Pour cette superbe scène d’ouverture, d’une rare beauté, pour ces paysages dans lesquels le film nous immerge, pour le lyrisme de la musique qui contrebalance le naturalisme des situations, pour ces acteurs, et cette façon qu’a le cinéaste de faire confiance au cinéma pour faire passer le message sans ressentir le besoin d’appuyer le propos… pour tout cela et bien plus "Viendra le feu" est selon moi un grand film, qui vaut d’être vu ! (bon, sur grand écran c'est mieux...)

Good Time (Ben Safdie)

note: 5"la nuit je mens..." benjamin. - 25 juillet 2020

Nick est un bloc de silence et d’incompréhension face au monde qui l’entoure, emporté, dépassé par les événements ; Connie n’est à l’inverse que mouvement, acuité et tension, à l’affût de la moindre opportunité à saisir. Ils sont pourtant frères, ne veulent s’en sortir qu’ensemble, et donneraient absolument tout l’un pour l’autre. Mais que faire quand on n’a aucune carte en main, que les dés semblent pipés, et la partie perdue d’avance ?
Au cœur d’un New-York labyrinthique filmé au ras du bitume, caméra au poing, un contre-la-montre s’engage, et la ville n’est plus qu’hostilité le temps d’une nuit de lutte effrénée qui laissera personnages et spectateurs essorés au petit matin.
Narration ultra-ramassée aux rebondissements permanents, acteurs véritablement habités, décors plongés dans un bain de couleurs électriques (les Safdie magnifient la nuit new-yorkaise, qui devient un personnage en soi !), nappes de musique synthétique omniprésentes « collant » parfaitement à l’action, tout ici concoure à maintenir une pression constante.
Après le prometteur "Lenny & the Kids" et le déjà très bon "Mad Love In New-York" (tous deux disponibles dans le fonds DVD), "Good Time" vient confirmer la naissance de deux cinéastes incontournables.

Dogman (Matteo Garrone)

note: 4Une vie de chien benjamin. - 25 juillet 2020

Marcello est un homme gentil, simple, la candeur même. Toiletteur pour chiens dans un quartier de banlieue en bord de friche, il vivote dans son coin, un peu lunaire, laissant filer le temps entre ses relations quotidiennes avec les commerçants voisins, sa fille qu’il voit trop peu, et un petit trafic pour arrondir le mois. Ce n’est pas Byzance mais il s’y retrouve. Seule ombre au tableau : Simo’, une brute épaisse qui fait régner la terreur partout où il passe. Manipulateur et sûr de son droit (celui du plus fort) il va s’attaquer à Marcello, tout lui prendre, jusqu’à son innocence. Dans une atmosphère de fin du monde (décors délabrés, lumière crépusculaire) ce polar désespéré nous brosse le portrait d’une société malade, qui broie les plus faibles et les transforme en monstres. Porté par des acteurs extraordinaires, le cinéaste italien Matteo Garrone y retrouve la noirceur et la puissance de "Gomorra", son chef-d’œuvre de 2008. Pour public averti.

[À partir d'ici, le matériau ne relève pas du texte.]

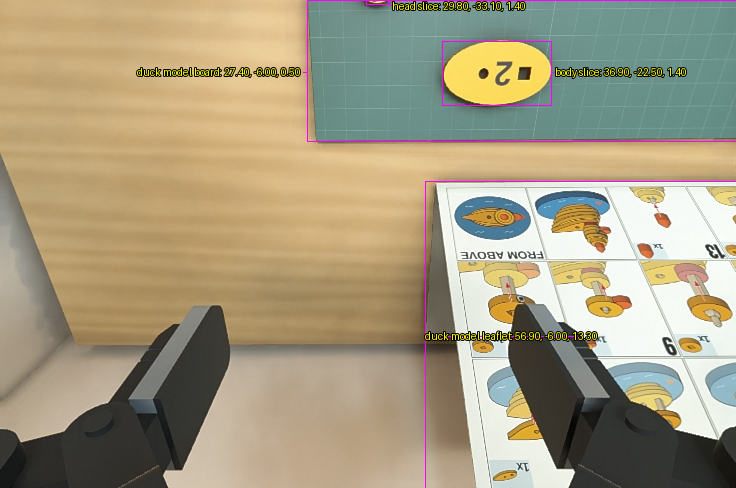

BlacKkKlansman (Spike Lee)

note: 4Un éclat de rire rageur et salvateur benjamin. - 25 juillet 2020

Basé sur un fait historique aussi cocasse qu’avéré -en 1978, la première infiltration du Ku Klux Klan par un policier noir !- ce film à l’humour mordant, jamais très loin de l’effroi, choisi le biais de la Farce pour mieux dénoncer le racisme qui imprègne la société américaine d’hier comme d'aujourd’hui. Mais il n’oublie pas non plus de souligner, avec force et sans manichéisme, le danger que représentent l’intolérance et la violence d’où qu’elles viennent. Un retour en grande forme pour Spike Lee, cinéaste engagé qui s’est imposé au fil des années et des films comme premier témoin des luttes pour les droits civiques et grand défenseur de la cause afro-américaine.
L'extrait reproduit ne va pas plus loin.